The flavopectus group contains larger birds which lack a pronounced brown tinge on the crown; many members have this area purely gray to blackish. The white throat is almost devoid of spotting, and there is no white ear spot. This group includes taxa such as C. o. flavopectus and C. o. nigriceps from central to southern Colombia, C. o. phaeocephalus from Ecuador, C. o. peruvianus from Peru, or C. o. cinereocephalus and C. o. hiaticolus. Their dawn song consists of a series of chit notes, accelerating to higher-pitched chit-its and often accelerating further but descending in pitch again to fade out in a churring trill trrrrrrrr.... Some, like C. o. phaeocephalus and C. o. nigriceps, have an even more complex dawn song, in which the middle part is replaced by a first trill at constant volume, breaking up into a few shorter trills trrrrrrrr tr tr tr... before ending with the fading lower trill. These populations also tend to give long series of chit calls between their songs.
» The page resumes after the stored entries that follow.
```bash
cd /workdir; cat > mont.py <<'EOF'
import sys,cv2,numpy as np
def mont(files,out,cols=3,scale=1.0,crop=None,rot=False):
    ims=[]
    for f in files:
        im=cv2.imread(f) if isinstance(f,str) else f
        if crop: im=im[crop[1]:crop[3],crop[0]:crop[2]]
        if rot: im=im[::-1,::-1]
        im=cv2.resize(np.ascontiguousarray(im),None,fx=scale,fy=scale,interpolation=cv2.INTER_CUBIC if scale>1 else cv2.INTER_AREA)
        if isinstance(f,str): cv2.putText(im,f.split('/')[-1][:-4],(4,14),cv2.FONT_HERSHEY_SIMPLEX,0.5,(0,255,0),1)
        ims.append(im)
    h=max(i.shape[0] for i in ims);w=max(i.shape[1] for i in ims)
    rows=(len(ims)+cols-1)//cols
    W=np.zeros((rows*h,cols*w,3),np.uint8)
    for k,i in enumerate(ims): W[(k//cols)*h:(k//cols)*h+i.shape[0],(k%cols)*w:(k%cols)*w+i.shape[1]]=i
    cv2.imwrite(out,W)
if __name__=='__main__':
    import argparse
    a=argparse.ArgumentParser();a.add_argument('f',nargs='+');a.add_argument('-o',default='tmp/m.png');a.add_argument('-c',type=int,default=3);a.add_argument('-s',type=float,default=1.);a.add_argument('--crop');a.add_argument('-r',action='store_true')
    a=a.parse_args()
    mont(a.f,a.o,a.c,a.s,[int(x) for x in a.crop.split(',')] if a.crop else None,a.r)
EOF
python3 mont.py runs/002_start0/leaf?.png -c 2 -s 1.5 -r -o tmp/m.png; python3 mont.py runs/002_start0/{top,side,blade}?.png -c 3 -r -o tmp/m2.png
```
In the far south of the species' range, C. o. argentatus is found in the Yungas of northwestern Argentina. It is not known exactly how these birds relate to the taxa higher up in the Andes; they are generally little-studied. They have a tendency to build their nests uncharacteristically high up in trees; for this reason, it is unknown whether one-egg clutches are as commonly seen in this population as they seem to occur in the flavopectus group. It does not seem to like nesting less than 10 m above the ground, but considering the high rate of failed nesting attempts (more than 35% abandoned nests in one study in El Rey National Park), avoiding predators or other reasons for brood failure does not seem to be a very good explanation for this behavior.